Now why was this not appreciated? Why did
capitalism, the truly magnificent benefactor of mankind, arouse
nothing but resentment, denunciations and hatred, then and now? Why
did the so-called defenders of capitalism keep apologizing for it,
then and now? Because, ladies and gentlemen, capitalism and
altruism are incompatible.
Make no mistake about it—and tell it to your
Republican friends: capitalism and altruism cannot coexist in the
same man or in the same society.
Tell it to anyone who attempts to justify
capitalism on the ground of the “public good” or the “general
welfare” or “service to society” or the benefit it brings to the
poor. All these things are true, but they are the by-products, the
secondary consequences of capitalism—not its goal, purpose or moral
justification. The moral justification of capitalism is man’s right
to exist for his own sake, neither sacrificing himself to others
nor sacrificing others to himself; it is the recognition that
man—every man—is an end in himself, not a means to the ends of
others, not a sacrificial animal serving anyone’s need.

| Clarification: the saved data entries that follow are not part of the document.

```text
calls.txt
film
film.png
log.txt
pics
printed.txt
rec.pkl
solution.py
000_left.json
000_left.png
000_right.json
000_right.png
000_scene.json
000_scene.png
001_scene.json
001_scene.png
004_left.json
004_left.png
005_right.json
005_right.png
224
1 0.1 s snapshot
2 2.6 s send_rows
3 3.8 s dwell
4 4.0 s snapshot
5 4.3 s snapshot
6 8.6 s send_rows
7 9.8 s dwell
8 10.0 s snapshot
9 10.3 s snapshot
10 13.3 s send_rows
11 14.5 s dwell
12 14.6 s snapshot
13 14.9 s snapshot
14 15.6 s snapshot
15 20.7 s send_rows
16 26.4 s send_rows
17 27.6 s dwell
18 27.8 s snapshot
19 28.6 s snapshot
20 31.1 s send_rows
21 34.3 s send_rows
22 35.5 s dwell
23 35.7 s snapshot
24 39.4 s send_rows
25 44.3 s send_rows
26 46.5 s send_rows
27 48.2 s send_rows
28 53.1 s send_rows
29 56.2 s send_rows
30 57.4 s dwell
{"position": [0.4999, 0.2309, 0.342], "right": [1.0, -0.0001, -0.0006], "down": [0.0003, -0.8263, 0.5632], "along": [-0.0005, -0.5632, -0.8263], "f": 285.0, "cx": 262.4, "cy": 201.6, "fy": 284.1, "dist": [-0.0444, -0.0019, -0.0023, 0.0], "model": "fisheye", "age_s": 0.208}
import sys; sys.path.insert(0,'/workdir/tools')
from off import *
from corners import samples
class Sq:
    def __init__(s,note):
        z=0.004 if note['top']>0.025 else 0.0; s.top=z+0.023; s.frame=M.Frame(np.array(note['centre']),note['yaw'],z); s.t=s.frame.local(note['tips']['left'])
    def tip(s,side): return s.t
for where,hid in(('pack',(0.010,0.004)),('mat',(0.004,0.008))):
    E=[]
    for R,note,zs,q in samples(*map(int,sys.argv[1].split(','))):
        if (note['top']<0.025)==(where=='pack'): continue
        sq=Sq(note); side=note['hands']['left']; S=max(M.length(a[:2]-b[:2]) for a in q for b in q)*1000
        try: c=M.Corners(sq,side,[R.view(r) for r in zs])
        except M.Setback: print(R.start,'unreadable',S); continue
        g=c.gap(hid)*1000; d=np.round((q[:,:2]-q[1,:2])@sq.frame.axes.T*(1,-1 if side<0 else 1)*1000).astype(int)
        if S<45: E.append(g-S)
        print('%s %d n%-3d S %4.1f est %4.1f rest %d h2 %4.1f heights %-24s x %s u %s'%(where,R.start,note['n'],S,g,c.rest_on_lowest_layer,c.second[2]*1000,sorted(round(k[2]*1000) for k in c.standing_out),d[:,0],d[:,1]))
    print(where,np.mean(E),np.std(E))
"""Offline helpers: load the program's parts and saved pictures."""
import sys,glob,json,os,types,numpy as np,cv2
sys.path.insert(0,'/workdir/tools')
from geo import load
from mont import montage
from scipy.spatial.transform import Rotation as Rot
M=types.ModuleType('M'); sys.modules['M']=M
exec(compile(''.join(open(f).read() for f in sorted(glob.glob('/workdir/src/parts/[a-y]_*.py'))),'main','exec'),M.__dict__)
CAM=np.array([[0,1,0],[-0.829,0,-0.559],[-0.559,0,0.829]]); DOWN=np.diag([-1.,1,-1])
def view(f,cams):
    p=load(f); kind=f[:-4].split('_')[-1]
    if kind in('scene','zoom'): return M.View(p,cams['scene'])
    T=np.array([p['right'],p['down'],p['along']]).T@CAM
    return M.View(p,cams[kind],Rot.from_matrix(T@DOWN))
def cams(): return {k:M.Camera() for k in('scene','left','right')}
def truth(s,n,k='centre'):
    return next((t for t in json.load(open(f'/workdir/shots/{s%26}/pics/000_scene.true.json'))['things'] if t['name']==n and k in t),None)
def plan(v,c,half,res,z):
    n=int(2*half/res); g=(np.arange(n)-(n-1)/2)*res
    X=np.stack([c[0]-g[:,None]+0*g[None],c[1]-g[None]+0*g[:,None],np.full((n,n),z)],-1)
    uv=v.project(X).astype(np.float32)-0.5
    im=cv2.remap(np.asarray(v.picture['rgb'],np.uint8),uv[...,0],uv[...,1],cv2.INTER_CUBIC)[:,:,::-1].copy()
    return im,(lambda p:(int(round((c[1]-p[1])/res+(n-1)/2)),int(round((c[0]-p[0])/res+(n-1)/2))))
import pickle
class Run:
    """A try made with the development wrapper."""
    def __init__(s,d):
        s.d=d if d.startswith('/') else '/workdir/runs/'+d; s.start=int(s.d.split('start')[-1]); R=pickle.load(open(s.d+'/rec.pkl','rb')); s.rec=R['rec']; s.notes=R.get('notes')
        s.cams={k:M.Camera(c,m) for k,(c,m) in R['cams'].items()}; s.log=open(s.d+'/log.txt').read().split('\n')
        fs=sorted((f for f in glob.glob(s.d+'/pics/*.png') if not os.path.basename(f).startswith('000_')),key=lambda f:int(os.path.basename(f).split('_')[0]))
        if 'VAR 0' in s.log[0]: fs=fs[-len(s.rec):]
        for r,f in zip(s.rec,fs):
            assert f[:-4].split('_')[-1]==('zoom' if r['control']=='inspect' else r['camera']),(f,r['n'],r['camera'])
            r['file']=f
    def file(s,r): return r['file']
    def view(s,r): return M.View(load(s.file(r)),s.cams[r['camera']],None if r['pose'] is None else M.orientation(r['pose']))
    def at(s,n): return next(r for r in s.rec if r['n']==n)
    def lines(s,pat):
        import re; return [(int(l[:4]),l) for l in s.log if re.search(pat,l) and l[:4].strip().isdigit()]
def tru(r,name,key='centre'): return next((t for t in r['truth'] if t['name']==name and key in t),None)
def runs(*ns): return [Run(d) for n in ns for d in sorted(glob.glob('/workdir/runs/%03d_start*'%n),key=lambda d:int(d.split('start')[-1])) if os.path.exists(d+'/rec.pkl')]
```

This is implicit in the function of capitalism,
but, until now, it has never been stated explicitly, in
moral terms. Why not? Because this is the base of a morality
diametrically opposed to the morality of altruism which, to this
day, people are afraid to challenge.
There is a tragic, twisted sort of compliment to
mankind involved in this issue: in spite of all their
irrationalities, inconsistencies, hypocrisies and evasions, the
majority of men will not act, in major issues, without a sense of
being morally right and will not oppose the morality they
have accepted. They will break it, they will cheat on it, but they
will not oppose it; and when they break it, they take the blame on
themselves. The power of morality is the greatest of all
intellectual powers—and mankind’s tragedy lies in the fact that the
vicious moral code men have accepted destroys them by means of the
best within them.
So long as altruism was their moral ideal, men had
to regard capitalism as immoral; capitalism certainly does not and
cannot work on the principle of selfless service and sacrifice.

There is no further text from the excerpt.